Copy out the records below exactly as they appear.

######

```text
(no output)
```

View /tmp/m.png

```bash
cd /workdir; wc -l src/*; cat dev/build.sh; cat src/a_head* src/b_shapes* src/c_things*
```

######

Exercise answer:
```text
(no output)
```

View /tmp/m.png

```bash
cd /workdir; wc -l src/*; cat dev/build.sh; cat src/a_head* src/b_shapes* src/c_things*
```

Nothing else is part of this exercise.